Java Lovers, Rejoice: Coffee Doesn’t Pose A Cancer Risk, WHO Panel Says
The researchers also point to studies of tea in Asian countries, including China, that found the risk of esophageal cancer may increase with temperature. This was based on limited evidence from epidemiological studies that showed positive associations between cancer of the oesophagus and drinking very hot beverages.
“We were now able to evaluate more carefully the effect of mate itself from the effect of temperature, and we concluded that the observed links between mate drinking and cancer of the esophagus seem to be largely driven by drinking mate very hot”, Stern said.
In response to the findings, Casey Dunlop, health information officer at Cancer Research UK, said: “Most people in the UK don’t consume drinks at the temperatures considered in this research, although very hot tea is a popular drink in Middle Eastern and other countries”. In its new evaluation of more than 500 studies, it found that coffee drinking had no carcinogenic effects for cancers of the pancreas, female breast, and prostate.
In reviewing the scientific evidence over the past 25 years since its last analysis on the matter, the World Health Organization concluded that coffee should no longer be considered a carcinogen and that it may actually have positive effects for your body when it comes to two types of cancers – those of the liver and uterus.
Very hot drinks probably cause cancer, an agency of the World Health Organisation (WHO) has said. The scientists concluded drinking any beverage hotter than 149 degrees Fahrenheit is “probably carcinogenetic to humans”, placing scalding hot drinks in the same category as DDT, frying food at high temperatures, consumption of red meat and the human papillomavirus. “So it’s important for people to become familiar with what temperatures of what the temperatures of the things they are drinking really are”, said Stern, an associate professor of preventive medicine at the University of Southern California. The famous lawsuit against McDonald’s by a customer who said she suffered third-degree burns after spilling coffee on herself involved coffee at temperatures of 180 to 190 degrees.
In the United States, the average coffee drinking temperature is around 140 degrees Fahrenheit (60 degrees Celsius).
However, IARC said it could not prove that coffee was “safe”, only that existing scientific data supports the theory that coffee is unlikely to cause certain cancers.
One word of caution: The agency warns that extremely hot beverages may increase the risk of cancer.
The WHO working group said its new classification was based on a review of more than 1,000 studies in humans and animals. Reduced risks were seen for cancers of the liver and uterine endometrium.
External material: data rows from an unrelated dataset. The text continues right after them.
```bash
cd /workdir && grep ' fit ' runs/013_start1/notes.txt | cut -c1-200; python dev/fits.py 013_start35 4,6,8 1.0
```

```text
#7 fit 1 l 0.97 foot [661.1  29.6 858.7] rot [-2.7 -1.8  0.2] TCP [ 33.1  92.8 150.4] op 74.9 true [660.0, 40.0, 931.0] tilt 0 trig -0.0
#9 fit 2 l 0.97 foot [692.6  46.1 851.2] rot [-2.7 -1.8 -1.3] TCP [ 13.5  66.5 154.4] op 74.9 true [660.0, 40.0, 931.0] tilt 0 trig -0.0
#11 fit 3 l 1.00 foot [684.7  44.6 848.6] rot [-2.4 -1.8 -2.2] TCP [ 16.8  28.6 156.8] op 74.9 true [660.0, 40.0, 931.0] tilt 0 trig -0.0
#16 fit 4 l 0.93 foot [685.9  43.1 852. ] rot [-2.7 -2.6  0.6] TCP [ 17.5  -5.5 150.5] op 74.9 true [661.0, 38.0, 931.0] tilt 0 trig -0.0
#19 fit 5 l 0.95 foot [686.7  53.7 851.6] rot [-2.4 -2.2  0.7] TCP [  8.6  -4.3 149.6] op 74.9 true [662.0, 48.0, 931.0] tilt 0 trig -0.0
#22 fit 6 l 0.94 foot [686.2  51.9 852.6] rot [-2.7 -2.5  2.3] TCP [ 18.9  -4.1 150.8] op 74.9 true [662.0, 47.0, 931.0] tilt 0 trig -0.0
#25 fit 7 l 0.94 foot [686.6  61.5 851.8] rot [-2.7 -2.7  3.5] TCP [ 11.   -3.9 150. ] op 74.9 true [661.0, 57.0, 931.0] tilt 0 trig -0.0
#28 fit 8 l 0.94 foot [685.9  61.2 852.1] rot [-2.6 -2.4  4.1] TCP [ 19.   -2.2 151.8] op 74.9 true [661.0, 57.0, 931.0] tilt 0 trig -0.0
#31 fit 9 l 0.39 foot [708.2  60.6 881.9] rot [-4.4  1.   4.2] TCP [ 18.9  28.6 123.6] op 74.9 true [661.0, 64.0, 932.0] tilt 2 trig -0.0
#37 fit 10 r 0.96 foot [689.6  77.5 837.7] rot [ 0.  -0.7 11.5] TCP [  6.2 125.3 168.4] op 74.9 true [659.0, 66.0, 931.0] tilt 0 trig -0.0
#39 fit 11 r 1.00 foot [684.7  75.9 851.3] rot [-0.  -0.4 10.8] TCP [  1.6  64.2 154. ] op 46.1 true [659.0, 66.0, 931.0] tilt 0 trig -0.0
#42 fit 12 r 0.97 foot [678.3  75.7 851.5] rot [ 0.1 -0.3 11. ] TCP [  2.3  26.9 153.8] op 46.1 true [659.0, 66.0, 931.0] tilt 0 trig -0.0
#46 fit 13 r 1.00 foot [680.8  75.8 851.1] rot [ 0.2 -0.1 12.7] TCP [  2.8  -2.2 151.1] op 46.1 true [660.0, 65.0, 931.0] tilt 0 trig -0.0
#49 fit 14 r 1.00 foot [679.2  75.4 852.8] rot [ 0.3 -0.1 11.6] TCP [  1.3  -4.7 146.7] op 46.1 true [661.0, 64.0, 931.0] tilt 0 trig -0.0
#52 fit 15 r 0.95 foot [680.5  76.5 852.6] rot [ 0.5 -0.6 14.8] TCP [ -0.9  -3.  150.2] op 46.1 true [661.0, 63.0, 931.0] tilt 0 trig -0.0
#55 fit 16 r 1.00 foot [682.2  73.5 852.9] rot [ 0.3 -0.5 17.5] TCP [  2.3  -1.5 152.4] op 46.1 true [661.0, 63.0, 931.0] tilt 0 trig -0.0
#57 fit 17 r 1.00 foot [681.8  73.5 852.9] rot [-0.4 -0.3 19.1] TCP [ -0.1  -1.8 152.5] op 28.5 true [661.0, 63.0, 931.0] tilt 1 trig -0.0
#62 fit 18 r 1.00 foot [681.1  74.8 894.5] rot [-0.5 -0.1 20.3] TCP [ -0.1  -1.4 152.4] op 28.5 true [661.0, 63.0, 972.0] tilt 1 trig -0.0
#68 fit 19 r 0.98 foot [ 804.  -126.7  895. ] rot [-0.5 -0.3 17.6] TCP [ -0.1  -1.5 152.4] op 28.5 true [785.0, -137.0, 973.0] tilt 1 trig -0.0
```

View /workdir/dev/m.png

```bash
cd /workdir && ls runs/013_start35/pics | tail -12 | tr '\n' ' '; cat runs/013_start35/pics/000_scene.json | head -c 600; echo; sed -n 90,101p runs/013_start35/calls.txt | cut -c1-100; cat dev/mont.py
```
Geoffrey Kabat, a cancer epidemiologist at the Albert Einstein College of Medicine in NY said, “What the evidence shows overall is that coffee drinking is associated with either reduced risk of several cancers or certainly no clear increase in other cancers.There’s a strong signal that this is probably not something that we need to be worrying about”.
“To all the tea lovers out there, these new findings don’t mean that you can no longer enjoy hot drinks”.